Oil Addiction And Spam Musubi
A friend of mine commutes daily to his job on Maui. Last week he complained that he couldn’t find his favorite Spam musubi at the 7-Eleven in Kahului. He eats one every day around 1:30 p.m., a couple of hours before he catches his flight back to Honolulu.
“That musubi is the right thing at just the right time of day for me,” he said. But last week, there was none to be found.
“Apparently, they come from Honolulu, and with the closing of Aloha’s cargo flights the Maui 7-Eleven wasn’t getting its musubi.”
Which is, of course, the least of Maui’s - and all the islands’ - problems with the shutdown of Aloha cargo. Farmers - from flower growers to papaya producers and everything perishable in between - are scrambling to find reasonably priced space to ship their products.
Hawaiian Air hasn’t enough cargo capacity to fill the void, and water transport - the Superferry or Young Brothers’barges - are either too slow or too few to make up the difference.
And suddenly Gov. Linda Lingle and Mayor Mufi Hannemann sound prescient. In her defense earlier this year for expediting the Superferry, Lingle spoke of the need to provide a transportation alternative for airline travel between islands.
Some of us - “Harrumph, harrumph” - scoffed. But with the demise of Aloha Airlines and Mesa’s precarious financial condition, the Superferry begins to look - rough water cancellations and mechanical problems notwithstanding - increasingly good.
Then there’s the mayor and his effort to build a train. Some on the City Council appear to be losing their nerve, and rail opponents are circulating petitions to put the issue on the ballot this fall, all while the price of gasoline continues to skyrocket, seemingly by the hour.
Another buddy of mine, who drives a slightly larger and decidedly more upscale car than I, was also complaining last week. “I have to put premium gas in that car of mine,” he said. “Do you know what that’s costing me? $75 to fill it up. $75!” And his car is an old-fashioned four-door sedan - no gas-guzzling SUV.
Now I don’t expect to see my luxury-car-driving friend taking the bus soon. But as the price of regular on Honolulu edges toward $4 per gallon, I’m certainly thinking about it. And if the mayor gets his train, I’ll ride it.
We all will. Hannemann has always argued that he’s not building for today, but for 10, 20, 30 years from now when - guaranteed, fellow car owners of mine - the price of gasoline for the commuters of that generation will be far, far higher than the $3-some-thin’-somethin’ we’re paying today.
Next time you fill up your car’s gas tank, check the price-per-gallon and you’ll realize that 10, 20, 30 years from now is far closer than you think.

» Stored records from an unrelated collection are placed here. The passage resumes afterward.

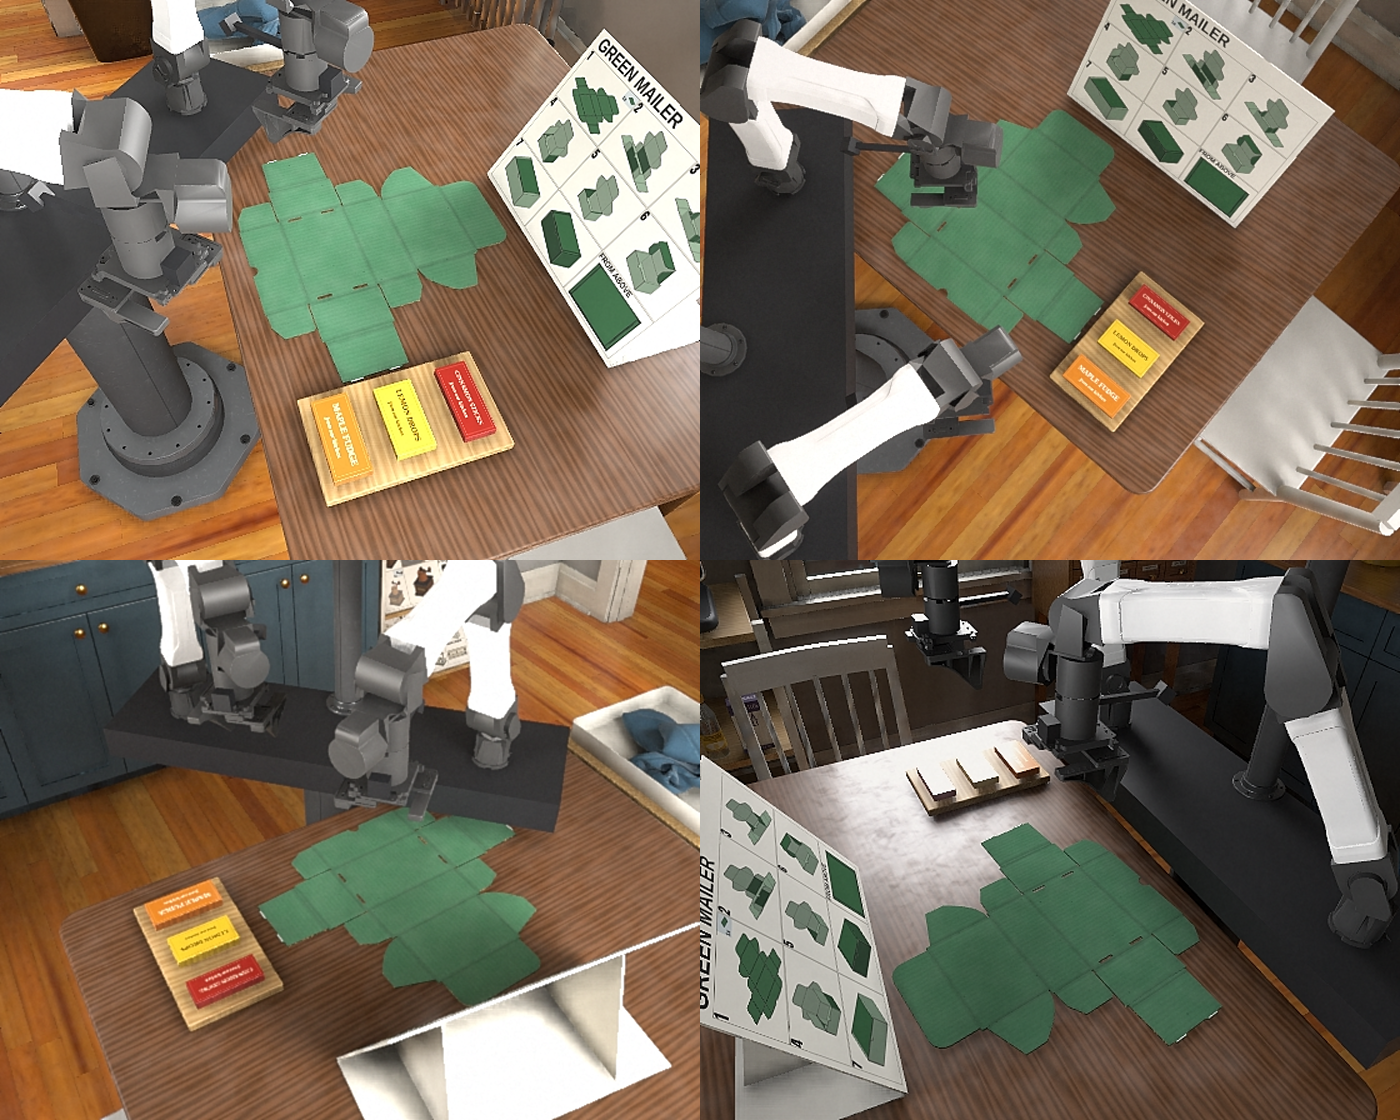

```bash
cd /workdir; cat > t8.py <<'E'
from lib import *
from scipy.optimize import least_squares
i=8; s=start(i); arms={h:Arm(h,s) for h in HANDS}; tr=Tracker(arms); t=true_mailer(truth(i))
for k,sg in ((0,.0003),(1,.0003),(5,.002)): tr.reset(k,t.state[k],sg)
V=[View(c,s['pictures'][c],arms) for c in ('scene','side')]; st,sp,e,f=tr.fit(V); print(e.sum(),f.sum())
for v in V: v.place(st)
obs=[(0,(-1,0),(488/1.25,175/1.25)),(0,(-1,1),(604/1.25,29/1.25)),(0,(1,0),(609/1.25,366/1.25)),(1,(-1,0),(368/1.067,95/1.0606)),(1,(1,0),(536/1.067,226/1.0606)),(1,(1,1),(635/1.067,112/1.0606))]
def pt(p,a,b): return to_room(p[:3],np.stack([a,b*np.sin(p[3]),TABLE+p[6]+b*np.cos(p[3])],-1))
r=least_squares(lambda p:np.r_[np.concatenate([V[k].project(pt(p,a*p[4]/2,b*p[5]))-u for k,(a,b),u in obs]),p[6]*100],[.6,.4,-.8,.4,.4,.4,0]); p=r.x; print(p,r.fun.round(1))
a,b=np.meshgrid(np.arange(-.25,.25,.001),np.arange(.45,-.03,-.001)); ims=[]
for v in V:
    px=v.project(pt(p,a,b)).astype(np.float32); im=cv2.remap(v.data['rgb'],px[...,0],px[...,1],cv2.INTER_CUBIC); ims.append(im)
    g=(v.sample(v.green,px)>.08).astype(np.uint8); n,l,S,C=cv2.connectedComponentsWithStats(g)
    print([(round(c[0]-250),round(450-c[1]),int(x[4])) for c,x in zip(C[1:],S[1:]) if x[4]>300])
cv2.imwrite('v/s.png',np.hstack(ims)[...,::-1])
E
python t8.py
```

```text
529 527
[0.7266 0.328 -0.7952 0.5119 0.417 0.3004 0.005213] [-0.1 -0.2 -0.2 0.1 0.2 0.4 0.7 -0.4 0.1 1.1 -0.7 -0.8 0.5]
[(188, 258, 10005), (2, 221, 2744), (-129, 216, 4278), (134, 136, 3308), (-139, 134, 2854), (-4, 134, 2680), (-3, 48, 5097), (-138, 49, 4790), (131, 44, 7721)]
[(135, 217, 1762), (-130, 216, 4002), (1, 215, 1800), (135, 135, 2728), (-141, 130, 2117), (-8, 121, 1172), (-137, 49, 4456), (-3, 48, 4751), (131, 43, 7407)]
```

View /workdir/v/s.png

The price of oil is getting us. It got Aloha Airlines. It’s getting us at the gas pump. It’s reaching into our wallets at the supermarket.
A few years ago, a third friend of mine lambasted me for writing that George W. Bush’s Iraq war was all about oil. I may have overstated, but it was certainly as much - and probably more - about oil as it was about non-existent weapons of mass destruction or giving Iraqis the gift of democracy or destroying the then non-existent “al Qaeda in Iraq.”
We were in 2003, at the outset of the Iraq war, prisoners of our national addiction to oil - as we were in 1990 when George H.W. took us to war in Iraq because of that country’s invasion of a sovereign Kuwait. Of course, that was the reason. And five years and another ongoing war later, we remain addicted.
Which brings me to another friend - an Obamamaniac - who told me recently that Hawaii’s current economic uncertainty had at least kept his mind off the Rev. Jeremiah Wright’s ravings and the accompanying sound of air escaping from Obama campaign balloons.
Not so fast. Last week Obama sounded more presidential than his Republican and Democratic opponents combined, and my guess is that the American people, from Kennebunkport to Kahului, are smart enough to recognize it. While John McCain and Hillary Clinton, shamelessly pandering to us - you, me, and every other oil-addicted American - by calling for a summer holiday in 18-plus cents per gallon in federal gas taxes, Obama demurred.
He pointed out that such a holiday would save each of us, over the course of three months, $30, while putting off another inconvenient truth: That we must find alternatives and end our addiction to oil. Like his fellow public servants from Hawaii, Ms. Lingle and Mr. Hannemann, the young man understands the need for alternatives.